É a pergunta que mais me fazem, e ela é justa. Muitos chegam contrariados, de braços cruzados, decididos a não falar. É comum, é esperado e não impede nada.

Mas tem uma coisa que costuma tirar um peso enorme de quem me procura: a primeira conversa é com você, não com ele.

Antes de qualquer sessão, eu escuto a mãe. O que você observa, o que mudou, há quanto tempo, o que já tentou. Você não precisa chegar com o seu filho convencido — nem com ele, aliás. Precisa chegar você, e a gente pensa junto o primeiro passo.

Quando ele entra, não precisa chegar convencido. Precisa chegar. A resistência costuma ser medo de julgamento, e ela cede quando ele percebe que ali ninguém vai levar recado para casa nem transformar o que ele disser em bronca. O vínculo é construído no ritmo dele.

Atendo adolescentes a partir dos 13 anos, presencialmente em Costa Rica/MS e Chapadão do Sul, e também online.
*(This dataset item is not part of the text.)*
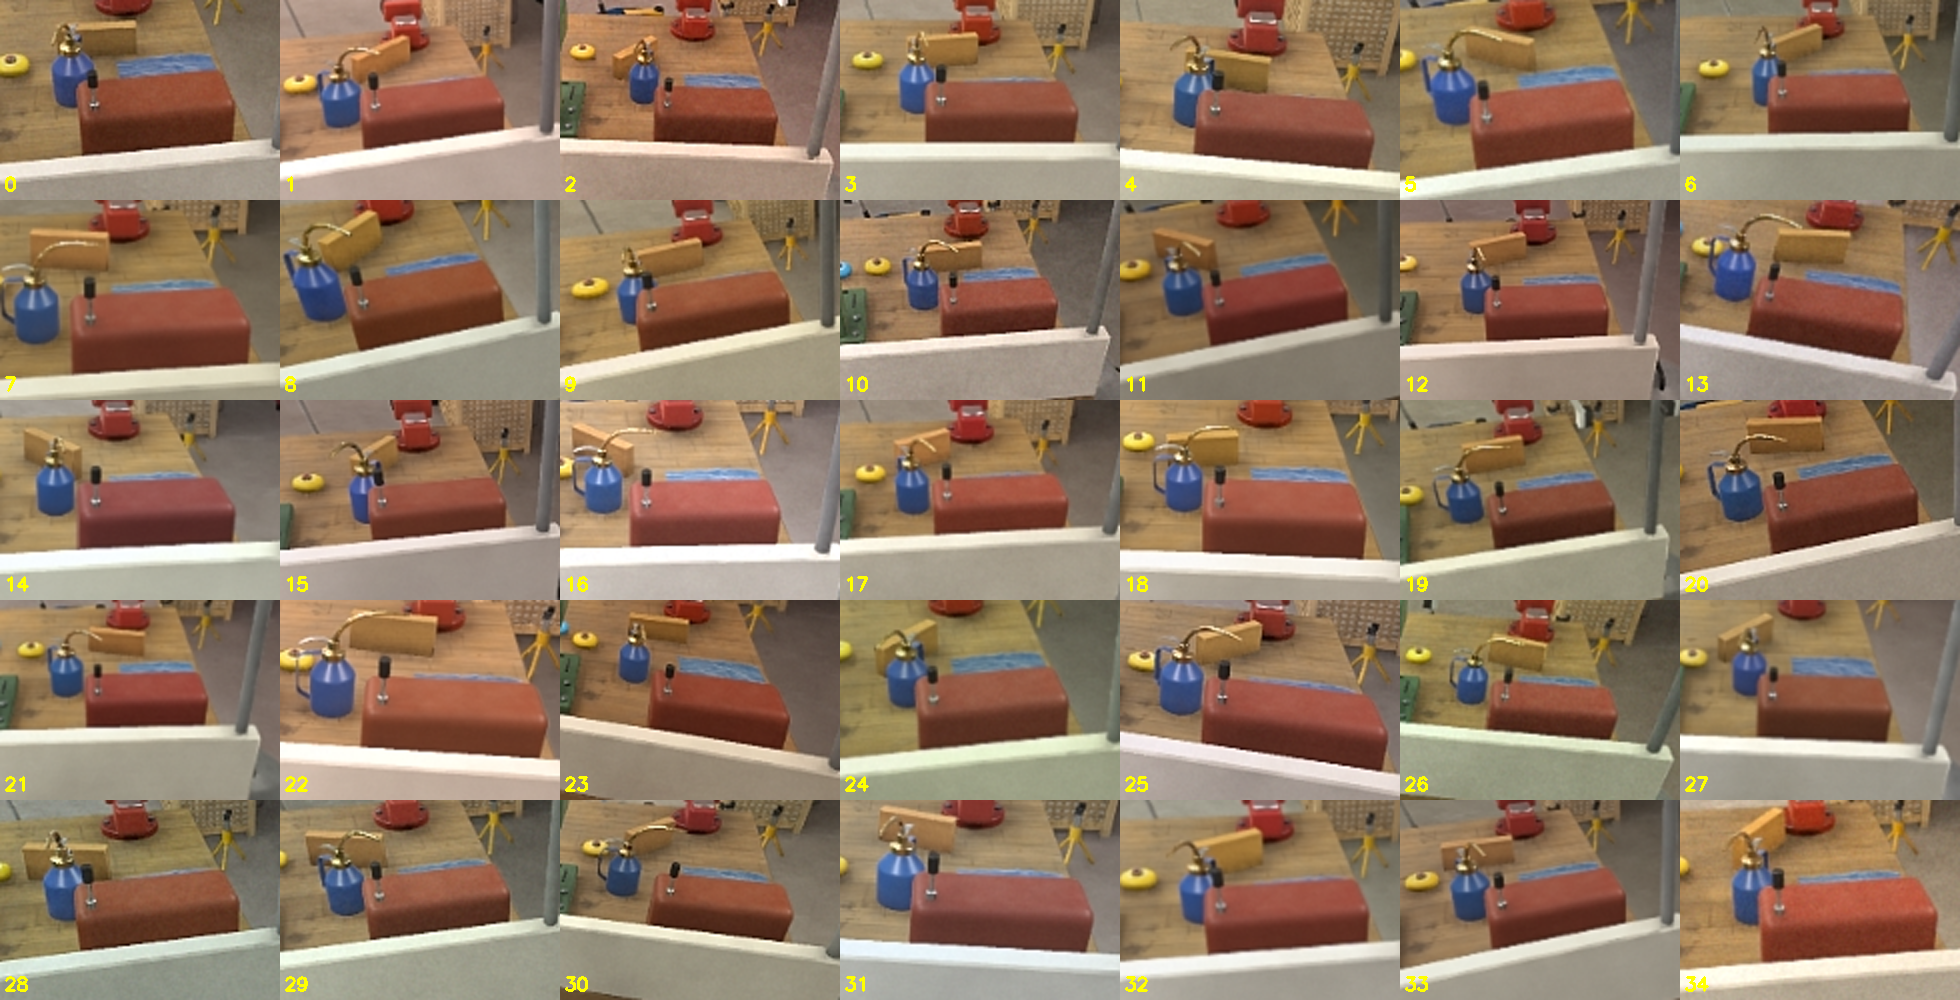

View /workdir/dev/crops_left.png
Quando procurar ajuda imediata

Este acompanhamento é terapêutico e complementa o cuidado médico e psicológico — nunca o substitui. Se você percebe sinais de sofrimento intenso, marcas no corpo, falas sobre morte ou desistência, não espere pela próxima consulta de nada: procure atendimento imediato.

O CVV atende 24 horas, gratuitamente, no número 188, e também por chat no site cvv.org.br. Em emergência, procure o pronto-socorro ou o CAPS mais próximo.